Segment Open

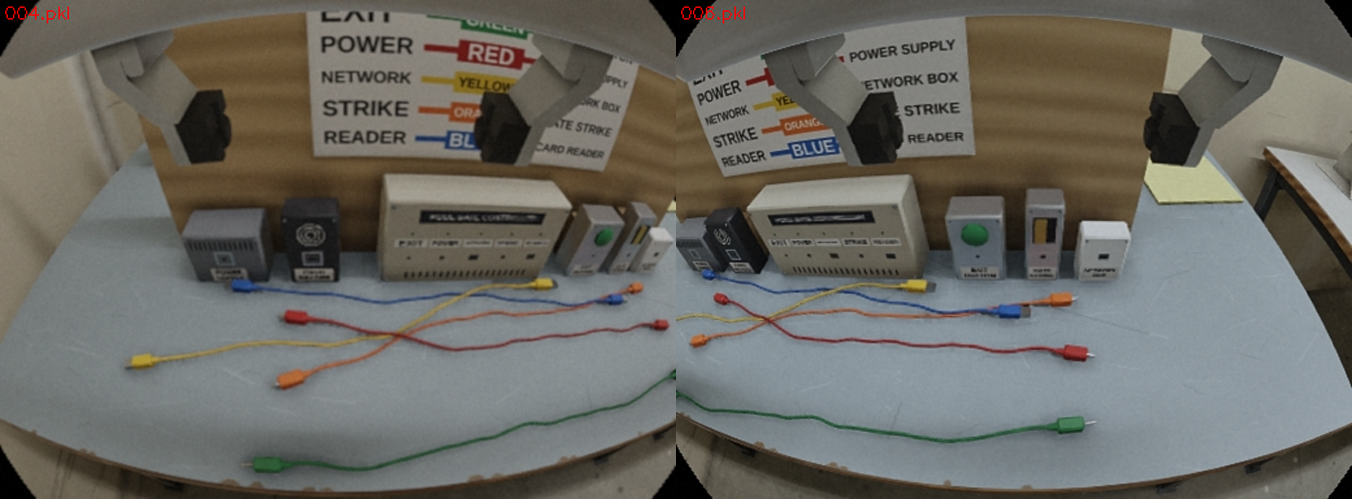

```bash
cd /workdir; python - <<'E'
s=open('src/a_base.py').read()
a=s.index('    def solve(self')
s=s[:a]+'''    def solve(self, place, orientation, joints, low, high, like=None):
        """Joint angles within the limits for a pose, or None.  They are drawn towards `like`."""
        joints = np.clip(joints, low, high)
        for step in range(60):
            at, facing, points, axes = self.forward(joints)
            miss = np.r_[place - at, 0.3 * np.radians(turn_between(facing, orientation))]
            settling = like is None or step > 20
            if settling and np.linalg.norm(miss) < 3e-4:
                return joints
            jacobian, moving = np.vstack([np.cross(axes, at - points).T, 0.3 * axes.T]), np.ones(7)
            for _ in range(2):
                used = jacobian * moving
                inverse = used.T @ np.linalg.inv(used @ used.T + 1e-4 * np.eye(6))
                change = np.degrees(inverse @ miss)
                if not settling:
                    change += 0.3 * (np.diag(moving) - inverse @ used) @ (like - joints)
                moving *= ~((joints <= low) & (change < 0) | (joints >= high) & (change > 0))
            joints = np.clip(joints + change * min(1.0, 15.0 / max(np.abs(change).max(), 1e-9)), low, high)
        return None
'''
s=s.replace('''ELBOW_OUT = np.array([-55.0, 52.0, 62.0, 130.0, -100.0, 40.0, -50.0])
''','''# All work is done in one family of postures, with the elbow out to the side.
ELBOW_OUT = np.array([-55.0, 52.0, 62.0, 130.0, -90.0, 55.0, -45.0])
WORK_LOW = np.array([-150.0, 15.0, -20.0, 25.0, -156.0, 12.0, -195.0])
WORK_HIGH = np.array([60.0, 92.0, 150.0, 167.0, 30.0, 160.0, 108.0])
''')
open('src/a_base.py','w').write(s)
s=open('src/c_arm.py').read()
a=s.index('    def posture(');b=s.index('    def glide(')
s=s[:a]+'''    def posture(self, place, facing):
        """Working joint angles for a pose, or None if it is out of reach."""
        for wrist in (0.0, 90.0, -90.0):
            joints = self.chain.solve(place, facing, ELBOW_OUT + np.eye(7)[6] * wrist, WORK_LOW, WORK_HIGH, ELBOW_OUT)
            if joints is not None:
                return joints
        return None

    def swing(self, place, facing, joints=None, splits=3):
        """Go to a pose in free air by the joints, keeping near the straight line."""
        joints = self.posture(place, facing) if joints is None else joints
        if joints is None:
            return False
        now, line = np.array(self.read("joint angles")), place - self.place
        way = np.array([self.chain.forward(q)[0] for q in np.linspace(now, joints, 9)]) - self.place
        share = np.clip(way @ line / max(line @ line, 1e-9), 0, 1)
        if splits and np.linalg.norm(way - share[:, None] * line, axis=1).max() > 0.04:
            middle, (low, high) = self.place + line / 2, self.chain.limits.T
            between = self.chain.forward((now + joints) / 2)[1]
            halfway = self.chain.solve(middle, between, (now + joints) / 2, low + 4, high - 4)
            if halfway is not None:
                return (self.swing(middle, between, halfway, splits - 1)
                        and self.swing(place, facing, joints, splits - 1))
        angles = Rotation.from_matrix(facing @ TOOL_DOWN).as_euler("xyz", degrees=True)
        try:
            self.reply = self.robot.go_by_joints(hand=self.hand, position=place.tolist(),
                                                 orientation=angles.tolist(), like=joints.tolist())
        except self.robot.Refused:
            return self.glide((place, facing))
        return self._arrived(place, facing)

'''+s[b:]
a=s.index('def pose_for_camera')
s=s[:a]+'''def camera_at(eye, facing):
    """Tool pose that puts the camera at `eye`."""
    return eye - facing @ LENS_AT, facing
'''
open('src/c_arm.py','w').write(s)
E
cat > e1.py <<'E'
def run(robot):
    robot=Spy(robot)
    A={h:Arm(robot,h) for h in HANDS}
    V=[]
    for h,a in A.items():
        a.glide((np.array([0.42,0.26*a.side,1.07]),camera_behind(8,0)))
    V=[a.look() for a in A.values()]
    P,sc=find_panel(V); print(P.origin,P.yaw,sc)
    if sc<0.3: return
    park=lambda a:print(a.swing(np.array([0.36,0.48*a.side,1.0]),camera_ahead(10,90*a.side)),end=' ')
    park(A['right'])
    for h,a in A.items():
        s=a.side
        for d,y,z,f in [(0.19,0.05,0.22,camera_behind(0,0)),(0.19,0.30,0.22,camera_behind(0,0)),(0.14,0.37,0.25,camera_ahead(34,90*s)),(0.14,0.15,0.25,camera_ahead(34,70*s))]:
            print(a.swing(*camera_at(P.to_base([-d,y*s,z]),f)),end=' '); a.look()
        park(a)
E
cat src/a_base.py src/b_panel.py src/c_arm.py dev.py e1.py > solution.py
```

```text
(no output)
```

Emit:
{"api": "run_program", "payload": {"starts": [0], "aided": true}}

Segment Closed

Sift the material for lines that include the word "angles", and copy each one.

        """Joint angles within the limits for a pose, or None.  They are drawn towards `like`."""
        """Working joint angles for a pose, or None if it is out of reach."""
        now, line = np.array(self.read("joint angles")), place - self.place
        angles = Rotation.from_matrix(facing @ TOOL_DOWN).as_euler("xyz", degrees=True)
                                                 orientation=angles.tolist(), like=joints.tolist())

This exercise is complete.